Which PE equation do I use?
Started by going2breakdown
In short, P=qV is the general formula for finding electrical potential energy and P=(1/2)QV is a special case of that formula for capacitors.
If that doesn't satisfy you, I'll go on to more detail below which will hopefully help.
PE=qV
This comes from the definition of voltage which is energy contained per coulomb of charge so:
V=energy/q
Thinking of this energy as potential energy and rearranging the equation we end up with what you mentioned(P=qV). As for uses of this equation, one classic example can be found here:
http://answers.yahoo.com/question/index?qid=20090121192721AAftcJg
In this, V=Ed is used first to find V, then P=qV is used. V=Ed is another handy formula, just remember that the d refers to the distance traveled parallel to the electric field and perpendicular distance does not count because energy increases or decreases only in the direction of the force (think of W=Fd) so you may need to use some trigonometry in some problems to get the proper distance.
U=(1/2)QV
This is the above formula applied to capacitors. Since capacitors go from 0 Volts to some maximum voltage as they charge, we use (1/2)QV to take an average of the energy involved. You should also recognize that the formula for capacitance, C=Q/V can be used to make different forms of (1/2)QV through substitution so:
Energy stored in a capacitor(U)=1/2 QV = 1/2 CV^2 = (1/2 Q^2)/C
One other thing to know involving this formula is its relation to C=kA/d where C is capacitance, k is the dielectric constant, A is area of the capacitor plate, and d is distance between the plates. It's good to use these 2 formulas to better understand what happens when changing aspects of a capacitor. For instance, you can see that increasing the distance between plates would lower capacitance, but increase energy stored(U). (Always use U= (1/2 Q^2)/C during this type of logic check because V is constantly changing as the capacitor charges so U=1/2CV^2 is useless for this because you want all other variables besides C constant. Q is constant which is why the other form is used.
The general formula for electric potential energy is P=k*q1*q2/r
P=qV and P=1/2qV are both special cases involving electric potential energy.

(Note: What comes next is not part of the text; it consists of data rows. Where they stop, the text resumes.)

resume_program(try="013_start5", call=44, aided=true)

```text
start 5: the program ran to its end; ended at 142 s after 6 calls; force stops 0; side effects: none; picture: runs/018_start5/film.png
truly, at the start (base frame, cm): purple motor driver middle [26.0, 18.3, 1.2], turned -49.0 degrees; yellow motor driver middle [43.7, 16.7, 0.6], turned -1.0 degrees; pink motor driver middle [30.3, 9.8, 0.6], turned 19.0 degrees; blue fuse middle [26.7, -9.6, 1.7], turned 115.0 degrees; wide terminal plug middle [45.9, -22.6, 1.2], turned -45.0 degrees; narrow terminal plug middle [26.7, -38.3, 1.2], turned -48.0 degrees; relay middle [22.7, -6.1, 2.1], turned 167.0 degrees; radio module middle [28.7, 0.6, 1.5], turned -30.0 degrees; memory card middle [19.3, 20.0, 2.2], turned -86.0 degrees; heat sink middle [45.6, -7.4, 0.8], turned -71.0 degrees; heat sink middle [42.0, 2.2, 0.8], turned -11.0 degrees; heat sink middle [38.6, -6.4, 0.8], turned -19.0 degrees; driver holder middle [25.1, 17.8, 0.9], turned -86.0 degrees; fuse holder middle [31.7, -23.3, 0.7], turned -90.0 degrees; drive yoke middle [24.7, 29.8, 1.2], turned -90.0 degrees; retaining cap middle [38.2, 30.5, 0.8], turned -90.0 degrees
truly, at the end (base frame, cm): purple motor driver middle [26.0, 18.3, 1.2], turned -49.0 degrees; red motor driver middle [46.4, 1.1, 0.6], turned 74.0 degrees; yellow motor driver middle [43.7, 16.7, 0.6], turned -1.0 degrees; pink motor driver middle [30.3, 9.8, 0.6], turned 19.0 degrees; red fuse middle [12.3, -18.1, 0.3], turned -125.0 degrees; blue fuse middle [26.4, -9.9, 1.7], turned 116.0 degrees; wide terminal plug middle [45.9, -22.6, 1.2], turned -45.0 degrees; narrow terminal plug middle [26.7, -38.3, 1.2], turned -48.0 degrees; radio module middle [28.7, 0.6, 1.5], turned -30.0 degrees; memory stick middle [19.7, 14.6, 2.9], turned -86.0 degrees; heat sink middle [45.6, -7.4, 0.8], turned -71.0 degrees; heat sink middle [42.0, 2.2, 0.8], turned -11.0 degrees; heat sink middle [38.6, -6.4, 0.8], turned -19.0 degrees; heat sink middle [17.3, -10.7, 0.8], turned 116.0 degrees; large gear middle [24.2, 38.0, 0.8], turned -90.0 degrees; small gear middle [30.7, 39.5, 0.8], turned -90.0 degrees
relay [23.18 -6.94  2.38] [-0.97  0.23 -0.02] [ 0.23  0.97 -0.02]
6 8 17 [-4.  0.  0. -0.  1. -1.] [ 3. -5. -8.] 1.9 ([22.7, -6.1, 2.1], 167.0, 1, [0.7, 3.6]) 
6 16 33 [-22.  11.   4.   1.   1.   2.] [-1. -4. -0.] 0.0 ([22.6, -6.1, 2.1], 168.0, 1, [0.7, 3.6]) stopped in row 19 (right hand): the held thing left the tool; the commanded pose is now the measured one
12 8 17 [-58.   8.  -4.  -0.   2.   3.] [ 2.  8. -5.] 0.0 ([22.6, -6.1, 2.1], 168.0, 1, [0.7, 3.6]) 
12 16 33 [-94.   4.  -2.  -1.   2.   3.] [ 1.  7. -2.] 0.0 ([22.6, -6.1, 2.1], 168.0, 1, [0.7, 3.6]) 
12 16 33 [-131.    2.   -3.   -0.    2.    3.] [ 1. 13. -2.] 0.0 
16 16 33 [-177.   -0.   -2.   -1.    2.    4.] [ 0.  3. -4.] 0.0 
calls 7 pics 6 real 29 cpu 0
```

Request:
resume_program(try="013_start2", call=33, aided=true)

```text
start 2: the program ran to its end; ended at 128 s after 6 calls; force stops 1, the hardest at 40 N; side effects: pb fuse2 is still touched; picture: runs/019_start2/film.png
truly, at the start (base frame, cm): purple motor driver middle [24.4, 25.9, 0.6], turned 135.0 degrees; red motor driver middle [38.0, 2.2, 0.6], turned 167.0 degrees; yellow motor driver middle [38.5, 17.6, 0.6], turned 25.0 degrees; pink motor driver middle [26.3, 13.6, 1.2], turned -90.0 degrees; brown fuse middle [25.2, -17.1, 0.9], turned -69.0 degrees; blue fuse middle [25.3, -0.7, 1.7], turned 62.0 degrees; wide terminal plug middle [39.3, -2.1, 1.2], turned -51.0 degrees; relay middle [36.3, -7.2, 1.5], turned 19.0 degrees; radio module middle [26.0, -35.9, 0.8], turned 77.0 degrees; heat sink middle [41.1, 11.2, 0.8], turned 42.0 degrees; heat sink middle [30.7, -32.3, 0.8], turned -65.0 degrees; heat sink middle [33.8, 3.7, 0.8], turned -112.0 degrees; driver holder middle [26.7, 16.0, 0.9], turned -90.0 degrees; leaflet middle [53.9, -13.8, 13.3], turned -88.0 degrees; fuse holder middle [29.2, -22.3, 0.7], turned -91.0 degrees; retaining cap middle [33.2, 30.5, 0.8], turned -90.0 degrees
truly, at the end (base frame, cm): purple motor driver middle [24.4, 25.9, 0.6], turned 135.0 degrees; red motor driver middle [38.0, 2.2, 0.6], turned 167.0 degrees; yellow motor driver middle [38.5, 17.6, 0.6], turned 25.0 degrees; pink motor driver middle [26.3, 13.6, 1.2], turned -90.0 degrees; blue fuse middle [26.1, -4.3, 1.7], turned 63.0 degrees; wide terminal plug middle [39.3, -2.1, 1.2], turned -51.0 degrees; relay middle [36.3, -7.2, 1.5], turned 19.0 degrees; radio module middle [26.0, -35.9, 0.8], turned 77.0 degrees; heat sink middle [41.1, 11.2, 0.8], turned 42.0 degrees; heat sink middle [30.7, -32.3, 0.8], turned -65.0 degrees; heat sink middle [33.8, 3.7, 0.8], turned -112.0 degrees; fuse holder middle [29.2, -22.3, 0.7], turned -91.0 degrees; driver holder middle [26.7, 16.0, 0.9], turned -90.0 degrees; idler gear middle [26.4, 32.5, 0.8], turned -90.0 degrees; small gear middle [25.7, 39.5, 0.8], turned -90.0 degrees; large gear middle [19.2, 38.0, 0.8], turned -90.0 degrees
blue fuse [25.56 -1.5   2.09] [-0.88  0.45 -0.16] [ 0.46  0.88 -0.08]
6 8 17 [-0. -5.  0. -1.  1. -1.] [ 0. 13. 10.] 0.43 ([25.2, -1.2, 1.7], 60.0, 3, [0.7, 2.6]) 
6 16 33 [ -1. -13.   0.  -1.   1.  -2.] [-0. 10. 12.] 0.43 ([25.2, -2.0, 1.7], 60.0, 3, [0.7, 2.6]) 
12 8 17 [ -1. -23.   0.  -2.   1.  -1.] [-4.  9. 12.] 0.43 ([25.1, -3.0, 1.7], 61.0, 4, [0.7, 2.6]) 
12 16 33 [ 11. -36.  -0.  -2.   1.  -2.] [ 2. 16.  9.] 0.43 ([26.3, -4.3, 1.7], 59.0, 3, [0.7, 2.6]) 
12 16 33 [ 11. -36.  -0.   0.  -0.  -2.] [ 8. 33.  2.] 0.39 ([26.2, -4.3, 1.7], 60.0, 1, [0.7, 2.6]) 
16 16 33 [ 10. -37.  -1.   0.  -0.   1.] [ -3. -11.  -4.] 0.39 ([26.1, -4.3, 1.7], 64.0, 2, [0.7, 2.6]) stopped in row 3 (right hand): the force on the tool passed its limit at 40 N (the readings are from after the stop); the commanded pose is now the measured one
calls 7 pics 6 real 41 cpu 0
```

P=qV applies to uniform, constant electric fields, and it is the amount of energy it takes to move a charged particle from one side of the uniform, constant, electric field to the other(or to prevent it from moving). This can be in a capacitor. If a capacitor has been charged, then there exists an electric field between the plates, so a particle in that field can have a potential energy due to its position in the field. The q in this formula is the charge on the particle, and the V is the electric potential due to the field created by the capacitor.
P=1/2qV applies to a capacitor, and it is the amount of energy currently stored in a capacitor that has been charged. The q in this formula is the magnitude of charge on either plate of the capacitor, and the V is the electric potential due to the field created by the capacitor. I have no idea where you got the idea that it is the average energy stored. I have not found that idea anywhere but in your post. I checked my textbook as well as many websites and they all say that P=1/2qV is the energy currently stored in a capacitor, not the average of its maximum and its minimum.
Yes, PE=k*q1*q2/r is the more common form one should recognize, but you can convert between it and PE=qV using V=kq/r. One thing to note is how similar PE=k*q1*q2/r is to Coulomb's law F=kq1*q2/r^2 so make sure the right one is used for the right situation.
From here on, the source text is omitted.